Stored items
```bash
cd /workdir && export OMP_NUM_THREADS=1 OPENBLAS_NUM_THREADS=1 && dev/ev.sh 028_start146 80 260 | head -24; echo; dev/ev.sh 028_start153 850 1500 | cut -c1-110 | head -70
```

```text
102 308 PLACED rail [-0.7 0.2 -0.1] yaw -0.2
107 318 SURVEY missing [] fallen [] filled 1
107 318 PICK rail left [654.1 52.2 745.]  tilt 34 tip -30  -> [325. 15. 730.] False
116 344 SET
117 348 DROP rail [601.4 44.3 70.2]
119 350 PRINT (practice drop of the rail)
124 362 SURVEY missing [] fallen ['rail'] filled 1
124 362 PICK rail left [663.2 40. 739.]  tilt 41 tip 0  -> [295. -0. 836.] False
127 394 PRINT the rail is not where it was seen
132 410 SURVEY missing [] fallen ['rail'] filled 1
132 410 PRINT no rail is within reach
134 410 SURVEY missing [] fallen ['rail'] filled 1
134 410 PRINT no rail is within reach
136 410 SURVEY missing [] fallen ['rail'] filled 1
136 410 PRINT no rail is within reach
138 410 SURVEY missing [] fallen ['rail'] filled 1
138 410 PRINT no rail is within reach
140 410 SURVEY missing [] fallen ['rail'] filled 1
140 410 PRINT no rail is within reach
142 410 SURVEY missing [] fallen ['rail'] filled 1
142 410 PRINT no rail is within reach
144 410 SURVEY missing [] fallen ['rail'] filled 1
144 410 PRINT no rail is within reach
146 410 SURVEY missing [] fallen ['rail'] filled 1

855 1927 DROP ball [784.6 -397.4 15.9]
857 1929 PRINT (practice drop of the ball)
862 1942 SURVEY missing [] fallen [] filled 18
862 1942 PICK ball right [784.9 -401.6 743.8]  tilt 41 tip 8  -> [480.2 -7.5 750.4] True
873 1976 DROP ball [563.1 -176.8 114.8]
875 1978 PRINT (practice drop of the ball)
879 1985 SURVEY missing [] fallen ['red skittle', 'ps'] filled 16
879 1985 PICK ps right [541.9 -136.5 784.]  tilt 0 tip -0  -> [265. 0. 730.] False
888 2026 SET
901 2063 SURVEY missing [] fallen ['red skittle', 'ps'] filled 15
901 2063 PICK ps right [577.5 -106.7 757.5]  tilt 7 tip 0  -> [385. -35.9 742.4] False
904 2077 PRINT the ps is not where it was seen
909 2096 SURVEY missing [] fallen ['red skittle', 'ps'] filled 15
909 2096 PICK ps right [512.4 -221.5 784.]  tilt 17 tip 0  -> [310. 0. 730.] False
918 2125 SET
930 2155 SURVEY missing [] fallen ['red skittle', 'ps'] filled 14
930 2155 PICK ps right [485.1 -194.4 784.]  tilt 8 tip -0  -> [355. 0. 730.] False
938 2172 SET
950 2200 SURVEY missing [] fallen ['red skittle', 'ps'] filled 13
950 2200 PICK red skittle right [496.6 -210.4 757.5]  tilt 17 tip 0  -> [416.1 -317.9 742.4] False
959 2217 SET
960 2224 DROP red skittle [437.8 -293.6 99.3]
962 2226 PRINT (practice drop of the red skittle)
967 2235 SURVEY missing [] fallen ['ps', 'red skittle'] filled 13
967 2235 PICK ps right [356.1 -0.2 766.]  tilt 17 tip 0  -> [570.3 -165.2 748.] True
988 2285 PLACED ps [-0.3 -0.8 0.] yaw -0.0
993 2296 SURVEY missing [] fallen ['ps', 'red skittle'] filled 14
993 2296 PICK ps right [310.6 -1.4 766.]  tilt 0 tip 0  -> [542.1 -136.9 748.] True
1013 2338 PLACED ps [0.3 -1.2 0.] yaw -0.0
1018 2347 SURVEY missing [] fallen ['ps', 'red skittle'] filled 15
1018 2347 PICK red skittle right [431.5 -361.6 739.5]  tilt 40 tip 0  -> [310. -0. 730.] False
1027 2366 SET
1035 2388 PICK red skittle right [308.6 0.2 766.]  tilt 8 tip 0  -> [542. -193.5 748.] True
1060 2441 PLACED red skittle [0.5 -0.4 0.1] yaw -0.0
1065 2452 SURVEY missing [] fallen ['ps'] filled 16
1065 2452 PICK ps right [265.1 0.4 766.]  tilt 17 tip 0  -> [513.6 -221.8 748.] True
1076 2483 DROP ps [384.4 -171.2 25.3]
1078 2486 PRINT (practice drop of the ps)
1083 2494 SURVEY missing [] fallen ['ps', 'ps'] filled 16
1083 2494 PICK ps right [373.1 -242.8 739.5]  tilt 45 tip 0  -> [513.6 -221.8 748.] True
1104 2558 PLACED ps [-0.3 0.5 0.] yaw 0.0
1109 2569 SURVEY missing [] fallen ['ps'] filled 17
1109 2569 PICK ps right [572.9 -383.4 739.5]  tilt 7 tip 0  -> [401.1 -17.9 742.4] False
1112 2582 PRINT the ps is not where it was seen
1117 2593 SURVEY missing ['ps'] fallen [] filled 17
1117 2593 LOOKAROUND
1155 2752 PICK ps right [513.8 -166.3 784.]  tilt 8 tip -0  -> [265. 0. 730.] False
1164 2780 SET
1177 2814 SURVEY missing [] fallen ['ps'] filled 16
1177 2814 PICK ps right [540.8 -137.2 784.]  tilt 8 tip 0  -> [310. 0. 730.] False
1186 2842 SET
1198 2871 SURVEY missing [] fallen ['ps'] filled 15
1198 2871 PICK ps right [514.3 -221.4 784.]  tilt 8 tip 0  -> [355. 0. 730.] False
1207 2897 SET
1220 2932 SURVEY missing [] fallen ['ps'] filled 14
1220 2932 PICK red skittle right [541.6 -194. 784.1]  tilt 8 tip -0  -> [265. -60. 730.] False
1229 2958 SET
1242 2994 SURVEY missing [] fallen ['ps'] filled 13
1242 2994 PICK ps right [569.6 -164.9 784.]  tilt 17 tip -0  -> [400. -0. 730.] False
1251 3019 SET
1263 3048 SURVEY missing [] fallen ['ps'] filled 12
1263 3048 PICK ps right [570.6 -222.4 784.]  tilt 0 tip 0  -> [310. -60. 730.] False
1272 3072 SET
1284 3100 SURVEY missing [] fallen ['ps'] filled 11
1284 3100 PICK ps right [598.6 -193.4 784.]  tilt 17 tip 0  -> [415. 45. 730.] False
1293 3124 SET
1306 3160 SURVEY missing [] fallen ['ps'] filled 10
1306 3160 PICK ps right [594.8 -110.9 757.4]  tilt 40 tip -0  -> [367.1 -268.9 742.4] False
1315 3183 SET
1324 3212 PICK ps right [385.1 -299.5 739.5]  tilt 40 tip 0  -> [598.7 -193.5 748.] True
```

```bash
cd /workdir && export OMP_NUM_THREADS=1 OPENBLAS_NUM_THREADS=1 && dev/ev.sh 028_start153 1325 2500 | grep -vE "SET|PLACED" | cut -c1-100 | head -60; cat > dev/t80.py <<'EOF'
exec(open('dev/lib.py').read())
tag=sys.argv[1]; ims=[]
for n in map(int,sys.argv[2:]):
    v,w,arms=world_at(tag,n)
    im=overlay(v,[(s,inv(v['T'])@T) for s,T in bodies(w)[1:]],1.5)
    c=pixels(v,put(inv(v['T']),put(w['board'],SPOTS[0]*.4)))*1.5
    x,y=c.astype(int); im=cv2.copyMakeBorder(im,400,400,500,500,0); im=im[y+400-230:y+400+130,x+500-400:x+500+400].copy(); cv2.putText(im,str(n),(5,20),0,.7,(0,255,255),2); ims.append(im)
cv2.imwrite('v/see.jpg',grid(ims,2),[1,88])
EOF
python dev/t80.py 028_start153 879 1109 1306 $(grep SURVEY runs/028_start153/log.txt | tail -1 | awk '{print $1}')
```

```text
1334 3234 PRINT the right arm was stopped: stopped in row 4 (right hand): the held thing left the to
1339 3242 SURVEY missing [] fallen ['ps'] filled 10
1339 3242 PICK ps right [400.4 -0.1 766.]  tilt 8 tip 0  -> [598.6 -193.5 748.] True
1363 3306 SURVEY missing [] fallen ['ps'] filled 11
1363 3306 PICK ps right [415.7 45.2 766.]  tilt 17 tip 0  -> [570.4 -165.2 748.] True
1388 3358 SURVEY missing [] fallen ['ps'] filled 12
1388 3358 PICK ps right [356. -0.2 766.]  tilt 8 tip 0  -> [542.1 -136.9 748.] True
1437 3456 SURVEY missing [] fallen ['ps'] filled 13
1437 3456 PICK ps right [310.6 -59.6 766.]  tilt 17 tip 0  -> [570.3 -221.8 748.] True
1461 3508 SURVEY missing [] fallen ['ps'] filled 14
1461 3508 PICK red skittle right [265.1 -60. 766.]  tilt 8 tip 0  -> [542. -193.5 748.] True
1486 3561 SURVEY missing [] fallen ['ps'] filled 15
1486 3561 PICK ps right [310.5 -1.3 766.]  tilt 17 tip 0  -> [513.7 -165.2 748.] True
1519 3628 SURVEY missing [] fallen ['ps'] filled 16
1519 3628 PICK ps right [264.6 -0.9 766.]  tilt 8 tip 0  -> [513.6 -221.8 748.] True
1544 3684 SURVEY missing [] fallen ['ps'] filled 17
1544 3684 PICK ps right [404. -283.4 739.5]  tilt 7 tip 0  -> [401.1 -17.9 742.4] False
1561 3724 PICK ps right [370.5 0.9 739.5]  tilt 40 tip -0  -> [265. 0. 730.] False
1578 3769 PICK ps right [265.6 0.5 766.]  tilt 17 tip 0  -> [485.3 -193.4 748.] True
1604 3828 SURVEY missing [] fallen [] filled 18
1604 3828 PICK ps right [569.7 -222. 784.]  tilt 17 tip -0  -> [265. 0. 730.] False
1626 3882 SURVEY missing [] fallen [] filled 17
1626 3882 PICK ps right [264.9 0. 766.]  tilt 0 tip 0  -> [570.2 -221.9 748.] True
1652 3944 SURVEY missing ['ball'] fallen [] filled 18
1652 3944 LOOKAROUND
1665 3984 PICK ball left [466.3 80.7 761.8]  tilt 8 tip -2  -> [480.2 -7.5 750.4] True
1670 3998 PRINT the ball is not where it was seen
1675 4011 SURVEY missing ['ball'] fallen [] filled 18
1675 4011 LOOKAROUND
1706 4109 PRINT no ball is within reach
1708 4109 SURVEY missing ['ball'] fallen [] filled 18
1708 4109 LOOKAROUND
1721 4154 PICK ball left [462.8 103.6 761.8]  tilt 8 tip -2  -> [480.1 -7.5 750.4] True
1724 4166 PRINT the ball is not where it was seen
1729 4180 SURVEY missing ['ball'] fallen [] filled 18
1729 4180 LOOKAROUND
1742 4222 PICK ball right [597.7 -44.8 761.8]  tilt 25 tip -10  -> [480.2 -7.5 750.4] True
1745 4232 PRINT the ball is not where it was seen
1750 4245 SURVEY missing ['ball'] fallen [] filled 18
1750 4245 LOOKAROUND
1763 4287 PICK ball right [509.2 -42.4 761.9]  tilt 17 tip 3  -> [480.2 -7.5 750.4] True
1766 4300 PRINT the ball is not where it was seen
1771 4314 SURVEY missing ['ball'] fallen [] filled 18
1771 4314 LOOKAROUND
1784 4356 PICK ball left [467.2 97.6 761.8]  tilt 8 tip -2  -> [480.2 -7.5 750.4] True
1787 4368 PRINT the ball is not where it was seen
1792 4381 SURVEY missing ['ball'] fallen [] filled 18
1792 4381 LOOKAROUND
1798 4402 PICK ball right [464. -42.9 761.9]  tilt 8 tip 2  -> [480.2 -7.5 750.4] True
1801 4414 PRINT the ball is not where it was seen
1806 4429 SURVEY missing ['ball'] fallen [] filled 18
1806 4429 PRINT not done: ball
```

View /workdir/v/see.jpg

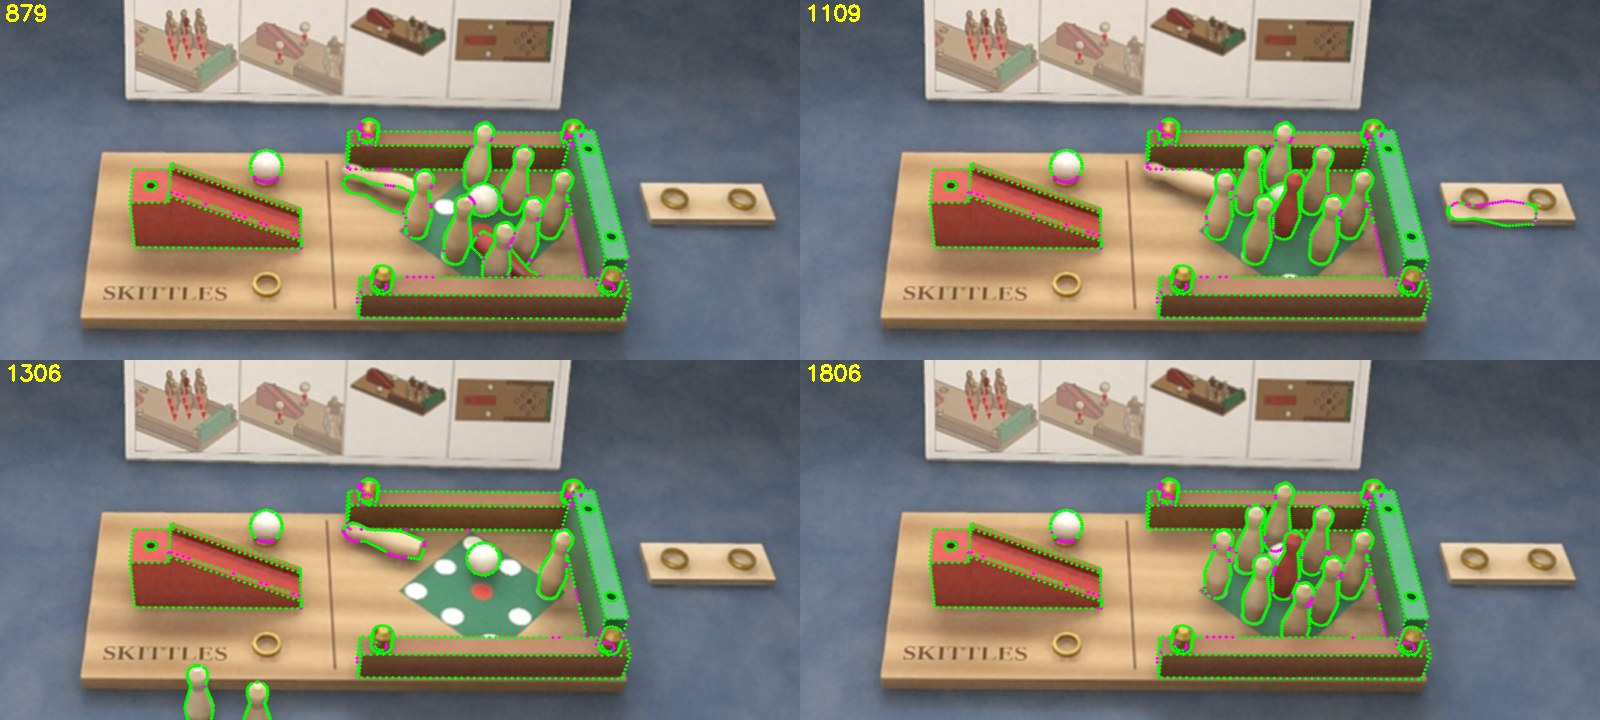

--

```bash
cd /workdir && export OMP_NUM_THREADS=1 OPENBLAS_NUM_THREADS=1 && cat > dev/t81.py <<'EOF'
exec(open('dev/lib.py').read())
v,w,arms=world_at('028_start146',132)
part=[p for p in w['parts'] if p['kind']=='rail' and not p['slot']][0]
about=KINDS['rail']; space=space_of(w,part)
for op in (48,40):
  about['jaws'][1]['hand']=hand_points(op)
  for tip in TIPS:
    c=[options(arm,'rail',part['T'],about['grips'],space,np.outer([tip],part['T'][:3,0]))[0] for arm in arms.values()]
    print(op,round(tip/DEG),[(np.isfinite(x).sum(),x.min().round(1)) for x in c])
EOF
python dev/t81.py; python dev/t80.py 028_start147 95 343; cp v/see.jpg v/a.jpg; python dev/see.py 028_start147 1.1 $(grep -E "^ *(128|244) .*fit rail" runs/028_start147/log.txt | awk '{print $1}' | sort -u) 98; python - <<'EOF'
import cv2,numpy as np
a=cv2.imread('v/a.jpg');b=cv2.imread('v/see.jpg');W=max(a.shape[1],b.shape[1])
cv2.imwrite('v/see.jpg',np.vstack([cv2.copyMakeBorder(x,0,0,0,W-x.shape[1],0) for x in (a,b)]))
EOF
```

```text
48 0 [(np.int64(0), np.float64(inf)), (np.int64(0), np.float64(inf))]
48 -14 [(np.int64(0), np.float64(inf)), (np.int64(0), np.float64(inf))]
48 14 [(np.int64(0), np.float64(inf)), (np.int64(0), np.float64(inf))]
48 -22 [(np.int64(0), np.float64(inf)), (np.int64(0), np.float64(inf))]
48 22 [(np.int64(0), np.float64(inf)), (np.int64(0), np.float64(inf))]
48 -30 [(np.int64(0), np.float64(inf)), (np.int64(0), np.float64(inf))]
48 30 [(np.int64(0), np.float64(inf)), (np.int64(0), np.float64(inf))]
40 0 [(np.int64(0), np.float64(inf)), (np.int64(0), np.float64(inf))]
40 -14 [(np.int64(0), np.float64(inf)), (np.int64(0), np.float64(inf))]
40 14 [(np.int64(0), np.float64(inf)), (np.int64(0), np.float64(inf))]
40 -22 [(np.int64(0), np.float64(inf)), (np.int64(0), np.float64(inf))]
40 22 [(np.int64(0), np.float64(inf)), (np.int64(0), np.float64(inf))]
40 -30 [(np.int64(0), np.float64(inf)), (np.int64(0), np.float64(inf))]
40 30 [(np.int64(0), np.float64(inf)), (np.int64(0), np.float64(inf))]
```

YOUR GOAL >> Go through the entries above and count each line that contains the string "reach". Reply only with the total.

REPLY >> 8